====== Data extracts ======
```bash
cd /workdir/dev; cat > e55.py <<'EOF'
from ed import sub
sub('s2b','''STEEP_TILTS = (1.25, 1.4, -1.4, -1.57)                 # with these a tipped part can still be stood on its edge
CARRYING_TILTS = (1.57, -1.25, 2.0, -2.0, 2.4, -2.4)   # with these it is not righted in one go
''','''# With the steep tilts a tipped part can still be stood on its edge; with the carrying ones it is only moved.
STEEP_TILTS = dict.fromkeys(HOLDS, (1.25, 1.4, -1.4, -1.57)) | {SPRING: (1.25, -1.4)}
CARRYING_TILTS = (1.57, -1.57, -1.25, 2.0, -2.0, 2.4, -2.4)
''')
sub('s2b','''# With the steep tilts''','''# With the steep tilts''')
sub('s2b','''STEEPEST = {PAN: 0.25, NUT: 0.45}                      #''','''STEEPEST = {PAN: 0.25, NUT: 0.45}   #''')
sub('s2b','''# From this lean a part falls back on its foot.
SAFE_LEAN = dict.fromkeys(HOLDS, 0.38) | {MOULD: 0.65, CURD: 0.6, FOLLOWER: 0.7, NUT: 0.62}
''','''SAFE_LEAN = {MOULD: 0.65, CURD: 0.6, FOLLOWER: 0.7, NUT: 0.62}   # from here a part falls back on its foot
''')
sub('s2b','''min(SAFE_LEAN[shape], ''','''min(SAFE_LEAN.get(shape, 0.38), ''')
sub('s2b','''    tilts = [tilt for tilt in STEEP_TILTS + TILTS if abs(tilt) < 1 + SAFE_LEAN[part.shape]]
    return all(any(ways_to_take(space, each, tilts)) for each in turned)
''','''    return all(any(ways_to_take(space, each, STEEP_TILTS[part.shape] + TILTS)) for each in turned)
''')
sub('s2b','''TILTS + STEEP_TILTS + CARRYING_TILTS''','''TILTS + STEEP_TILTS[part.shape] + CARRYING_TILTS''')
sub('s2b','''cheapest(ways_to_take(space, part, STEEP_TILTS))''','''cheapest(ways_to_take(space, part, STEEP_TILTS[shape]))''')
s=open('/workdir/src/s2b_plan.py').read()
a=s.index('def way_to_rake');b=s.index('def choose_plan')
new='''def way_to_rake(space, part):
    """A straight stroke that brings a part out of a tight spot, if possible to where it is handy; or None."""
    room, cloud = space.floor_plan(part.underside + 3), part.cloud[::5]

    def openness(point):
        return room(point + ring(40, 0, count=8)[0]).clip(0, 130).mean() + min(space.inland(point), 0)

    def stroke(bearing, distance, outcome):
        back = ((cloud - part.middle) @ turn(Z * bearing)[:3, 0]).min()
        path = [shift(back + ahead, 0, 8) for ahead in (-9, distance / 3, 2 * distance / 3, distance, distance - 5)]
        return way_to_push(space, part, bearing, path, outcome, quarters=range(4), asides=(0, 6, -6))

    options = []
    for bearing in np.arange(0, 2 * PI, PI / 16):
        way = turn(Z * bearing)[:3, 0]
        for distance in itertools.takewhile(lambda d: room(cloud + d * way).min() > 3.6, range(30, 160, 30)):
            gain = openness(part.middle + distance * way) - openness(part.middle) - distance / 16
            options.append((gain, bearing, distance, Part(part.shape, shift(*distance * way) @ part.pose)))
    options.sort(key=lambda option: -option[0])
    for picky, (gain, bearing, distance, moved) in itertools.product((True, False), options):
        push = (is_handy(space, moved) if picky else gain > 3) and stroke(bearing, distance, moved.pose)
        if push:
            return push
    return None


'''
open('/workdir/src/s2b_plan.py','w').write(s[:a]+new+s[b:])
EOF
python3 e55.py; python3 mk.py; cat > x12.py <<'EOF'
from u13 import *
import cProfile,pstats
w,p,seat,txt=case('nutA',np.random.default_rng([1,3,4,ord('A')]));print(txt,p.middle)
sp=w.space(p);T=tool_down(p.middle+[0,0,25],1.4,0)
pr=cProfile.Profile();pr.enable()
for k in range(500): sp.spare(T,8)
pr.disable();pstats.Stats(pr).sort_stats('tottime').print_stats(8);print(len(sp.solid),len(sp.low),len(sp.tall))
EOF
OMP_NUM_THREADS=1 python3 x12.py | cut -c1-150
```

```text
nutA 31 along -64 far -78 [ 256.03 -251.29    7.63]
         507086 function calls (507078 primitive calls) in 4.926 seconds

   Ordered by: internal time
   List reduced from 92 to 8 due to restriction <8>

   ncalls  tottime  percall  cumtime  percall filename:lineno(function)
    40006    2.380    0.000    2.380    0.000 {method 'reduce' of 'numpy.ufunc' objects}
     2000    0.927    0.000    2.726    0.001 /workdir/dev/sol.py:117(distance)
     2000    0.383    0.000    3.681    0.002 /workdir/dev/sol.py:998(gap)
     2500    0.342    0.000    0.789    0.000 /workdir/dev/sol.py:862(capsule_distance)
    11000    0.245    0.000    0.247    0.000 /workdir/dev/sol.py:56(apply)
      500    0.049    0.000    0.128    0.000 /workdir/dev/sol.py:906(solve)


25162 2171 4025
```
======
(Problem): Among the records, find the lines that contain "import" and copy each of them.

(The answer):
from ed import sub
from u13 import *
import cProfile,pstats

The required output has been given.